Vietnam Multimedia Corporation
- Native name: Tổng công ty Truyền thông đa phương tiện VTC
- Type: State-owned company Limited liability company
- Industry: Telecommunications Multimedia
- Founded: February 12, 1988; 38 years ago
- Headquarters: Hanoi, Vietnam
- Owner: Ministry of Information and Communications

= Vietnam Multimedia Corporation =

Vietnamese multimedia corporation

Vietnam Multimedia Corporation VTC (Tổng công ty Truyền thông đa phương tiện VTC) is a state-owned enterprise in Vietnam focused on multimedia services. Its offerings include cloud storage, finance, telecommunications, and online games. One of its notable ventures was the VTC Digital Television which they ran from 2004 until 2013 when it was taken over by the Voice of Vietnam and repurposed as VOV's television network, until January 15, 2025 when the network was shut down. The company maintains the "VTC" branding.

== History ==
VTC originated from the Radio and Television Equipment Repair and Warranty Service Enterprise, established on February 12, 1988, under Decision No. 33/QĐ-BTT issued by the Ministry of Information. Later, on March 25, 1993, this enterprise was converted into the Information Technology Investment and Development Company (Intedico) under Decision No. 288/QĐ by the Ministry of Culture and Information.

In December 1996, the Vietnam Television Technology Investment and Development Company (VTC) was established through the merger of two companies, Ratimex and Telexim, into Intedico, under the Vietnam Television (VTV). On June 26, 2003, VTC was transferred from Vietnam Television to the Ministry of Post and Telecommunications (now the Ministry of Information and Communications).
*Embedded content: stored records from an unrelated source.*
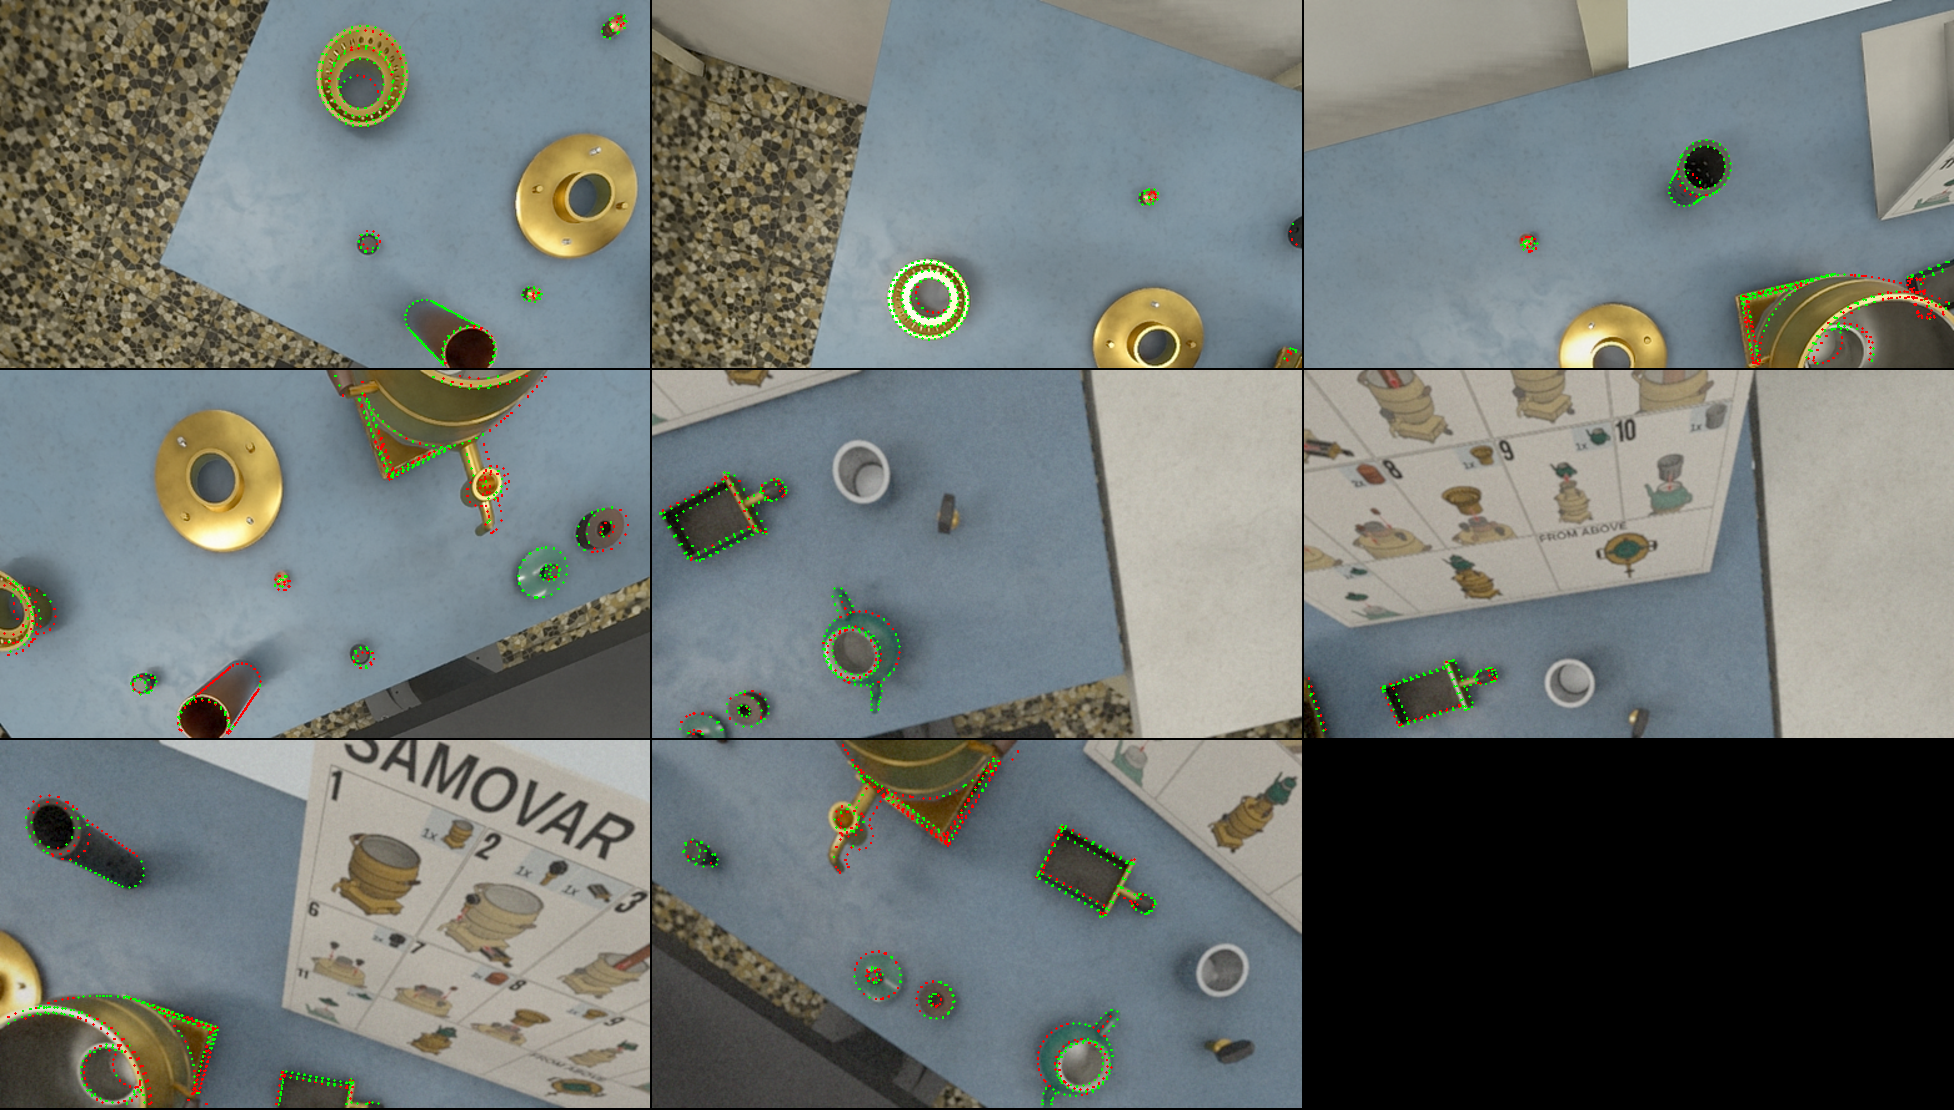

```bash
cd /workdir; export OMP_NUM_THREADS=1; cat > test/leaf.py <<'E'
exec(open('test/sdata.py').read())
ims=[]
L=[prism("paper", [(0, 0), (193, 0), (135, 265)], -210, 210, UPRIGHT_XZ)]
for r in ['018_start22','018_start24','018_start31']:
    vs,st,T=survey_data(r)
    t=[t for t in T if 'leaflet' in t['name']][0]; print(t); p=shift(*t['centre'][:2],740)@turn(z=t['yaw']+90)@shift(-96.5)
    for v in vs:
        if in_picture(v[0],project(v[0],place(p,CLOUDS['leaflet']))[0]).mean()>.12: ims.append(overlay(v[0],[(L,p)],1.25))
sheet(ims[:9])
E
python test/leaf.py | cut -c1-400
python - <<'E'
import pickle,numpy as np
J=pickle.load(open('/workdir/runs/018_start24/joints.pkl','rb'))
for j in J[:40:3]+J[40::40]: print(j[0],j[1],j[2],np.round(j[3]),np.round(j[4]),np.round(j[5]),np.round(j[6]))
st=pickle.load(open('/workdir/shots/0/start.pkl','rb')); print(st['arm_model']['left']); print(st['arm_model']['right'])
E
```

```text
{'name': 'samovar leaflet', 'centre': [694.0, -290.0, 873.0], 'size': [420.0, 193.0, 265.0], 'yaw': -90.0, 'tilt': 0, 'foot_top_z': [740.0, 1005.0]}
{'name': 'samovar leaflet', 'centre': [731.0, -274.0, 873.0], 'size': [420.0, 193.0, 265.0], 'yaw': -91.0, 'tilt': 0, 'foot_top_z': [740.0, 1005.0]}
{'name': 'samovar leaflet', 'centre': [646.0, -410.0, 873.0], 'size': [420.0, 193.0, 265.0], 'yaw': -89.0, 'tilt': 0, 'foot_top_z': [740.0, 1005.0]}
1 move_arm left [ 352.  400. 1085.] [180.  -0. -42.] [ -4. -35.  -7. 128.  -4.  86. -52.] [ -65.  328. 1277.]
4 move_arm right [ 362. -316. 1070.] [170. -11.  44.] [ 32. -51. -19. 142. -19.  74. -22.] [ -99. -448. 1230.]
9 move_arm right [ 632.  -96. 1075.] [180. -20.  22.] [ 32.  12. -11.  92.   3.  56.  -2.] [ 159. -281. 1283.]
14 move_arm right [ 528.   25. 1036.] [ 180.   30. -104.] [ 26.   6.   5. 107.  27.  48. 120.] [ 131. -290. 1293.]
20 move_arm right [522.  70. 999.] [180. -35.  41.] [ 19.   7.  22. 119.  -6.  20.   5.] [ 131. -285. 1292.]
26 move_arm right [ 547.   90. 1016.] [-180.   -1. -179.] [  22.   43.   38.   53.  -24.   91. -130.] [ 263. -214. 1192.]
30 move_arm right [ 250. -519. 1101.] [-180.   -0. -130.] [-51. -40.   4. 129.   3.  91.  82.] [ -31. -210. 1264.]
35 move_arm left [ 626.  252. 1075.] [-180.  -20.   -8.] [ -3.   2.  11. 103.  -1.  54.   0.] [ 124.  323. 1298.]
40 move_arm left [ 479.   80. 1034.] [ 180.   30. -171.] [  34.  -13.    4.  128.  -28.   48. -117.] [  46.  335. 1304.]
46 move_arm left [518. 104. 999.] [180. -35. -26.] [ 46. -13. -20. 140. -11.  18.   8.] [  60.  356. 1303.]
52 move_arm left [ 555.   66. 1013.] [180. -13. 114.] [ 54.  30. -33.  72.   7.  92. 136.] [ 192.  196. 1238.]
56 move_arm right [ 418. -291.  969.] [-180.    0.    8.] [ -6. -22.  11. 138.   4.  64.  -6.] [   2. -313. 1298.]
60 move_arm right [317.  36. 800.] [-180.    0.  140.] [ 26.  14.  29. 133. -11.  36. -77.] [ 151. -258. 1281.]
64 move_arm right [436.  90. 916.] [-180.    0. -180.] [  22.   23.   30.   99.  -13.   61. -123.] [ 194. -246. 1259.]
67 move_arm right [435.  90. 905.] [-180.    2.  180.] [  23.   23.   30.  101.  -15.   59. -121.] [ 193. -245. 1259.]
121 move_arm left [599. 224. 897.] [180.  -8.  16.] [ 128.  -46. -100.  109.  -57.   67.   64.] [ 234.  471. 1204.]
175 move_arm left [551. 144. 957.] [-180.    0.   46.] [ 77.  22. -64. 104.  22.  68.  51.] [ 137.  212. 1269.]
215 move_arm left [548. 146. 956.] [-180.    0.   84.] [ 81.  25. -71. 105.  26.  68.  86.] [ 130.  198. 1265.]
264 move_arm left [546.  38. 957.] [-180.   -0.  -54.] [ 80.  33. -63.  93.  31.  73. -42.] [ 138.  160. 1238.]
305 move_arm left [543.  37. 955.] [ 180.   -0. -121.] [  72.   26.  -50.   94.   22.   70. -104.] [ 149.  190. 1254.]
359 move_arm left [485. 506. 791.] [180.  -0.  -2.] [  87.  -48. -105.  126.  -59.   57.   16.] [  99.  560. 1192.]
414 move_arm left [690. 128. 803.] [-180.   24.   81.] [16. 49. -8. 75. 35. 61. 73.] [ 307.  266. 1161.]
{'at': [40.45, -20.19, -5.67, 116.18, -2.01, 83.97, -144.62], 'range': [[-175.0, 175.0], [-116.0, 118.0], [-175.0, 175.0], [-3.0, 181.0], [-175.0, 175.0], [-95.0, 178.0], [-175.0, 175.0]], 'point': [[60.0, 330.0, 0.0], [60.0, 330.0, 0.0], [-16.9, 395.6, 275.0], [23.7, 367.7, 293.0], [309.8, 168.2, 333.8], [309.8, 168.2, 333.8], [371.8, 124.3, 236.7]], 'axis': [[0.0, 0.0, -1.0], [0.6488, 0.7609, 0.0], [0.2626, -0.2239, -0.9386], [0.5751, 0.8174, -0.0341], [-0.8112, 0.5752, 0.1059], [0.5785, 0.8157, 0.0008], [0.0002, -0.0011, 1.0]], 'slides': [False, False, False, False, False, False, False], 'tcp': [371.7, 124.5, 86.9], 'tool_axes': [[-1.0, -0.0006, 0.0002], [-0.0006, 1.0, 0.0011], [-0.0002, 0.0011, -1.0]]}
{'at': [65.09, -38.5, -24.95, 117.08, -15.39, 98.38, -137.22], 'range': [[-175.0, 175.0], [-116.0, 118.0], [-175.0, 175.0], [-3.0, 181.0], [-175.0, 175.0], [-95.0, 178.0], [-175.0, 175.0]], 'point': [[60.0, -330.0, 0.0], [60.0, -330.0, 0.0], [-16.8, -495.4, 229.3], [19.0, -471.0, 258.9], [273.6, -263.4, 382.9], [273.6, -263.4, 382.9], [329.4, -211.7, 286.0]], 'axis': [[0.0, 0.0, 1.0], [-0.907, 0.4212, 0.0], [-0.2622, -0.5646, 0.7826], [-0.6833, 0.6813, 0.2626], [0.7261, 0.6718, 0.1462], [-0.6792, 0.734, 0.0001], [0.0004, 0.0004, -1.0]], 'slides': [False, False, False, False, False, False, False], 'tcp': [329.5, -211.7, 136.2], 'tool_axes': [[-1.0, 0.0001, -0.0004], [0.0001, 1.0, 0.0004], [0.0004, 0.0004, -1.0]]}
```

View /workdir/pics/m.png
Later, on July 29, 2005, the Vietnam Television Technology Investment and Development Company was converted into the Multimedia Corporation - VTC.

On June 28, 2010, VTC was converted into a one-member limited liability company (LLC) wholly owned by the state under Decision No. 929/QĐ-BTTTT of the Ministry of Information and Communications.

Between 2012 and 2015, VTC implemented a restructuring plan to optimize its organization and focus on key business areas, in accordance with Decision No. 28/QD-BTTTT dated January 11, 2013.

In 2025, the VTC Corporation Party Committee will be transferred to the direct control of the Party Committee of the Ministry of Culture, Sports and Tourism. On December 5, 2025, the Corporation will be officially transferred to the direct control of this ministry.

== Subsidiary companies of Communication Corporation ==
Subsidiary companies include:
- VTC Mobile
- VTC Digicom
- VTC Digital Television
- VTC Technology and Digital Content Company - VTC Intecom
- Communications Corporation VTC.
- Corporate Solutions Limited, a member of VTC communications technology
- Company Limited, a member of Communications VTC Multimedia Central
- Company Limited, a member of Communications South VTC Multimedia
- Company Television Media Development (CTC)
- Trading Corporation VTC (communications equipment)
- Joint Stock Company VTC (electronic media)
- Electronics Corporation and Vietnam Cable Television
- Service Corporation (international cooperation)
- Communications Corporation Friendship
- VTC School of Communication
- VTC Studio (established February 2010)
- VTC Academy

== Online games ==
- Africa Team: Masang Soft (6 May 2006).
- Audition Online: T3 Entertainment and Yedang Online (8 May 2006). In September 2009, VTC and VinaGame disputed the right to issue the game. This triggered the development of Game Gate.
- Cross-fire and MMOFPS Special Force of the FPT (SF); Sudden Attack (SA); the VinaGame; Cross Fire (CF), the VTC game. CF is rated the best of the three games with the highest number of players.
- FIFA Online 2 (FIFA 1 was commissioned online in Indonesia).
- Atlantica Online, Free MMORPG world's best, 2008.
- Kart Rider (removed from sale July 2010).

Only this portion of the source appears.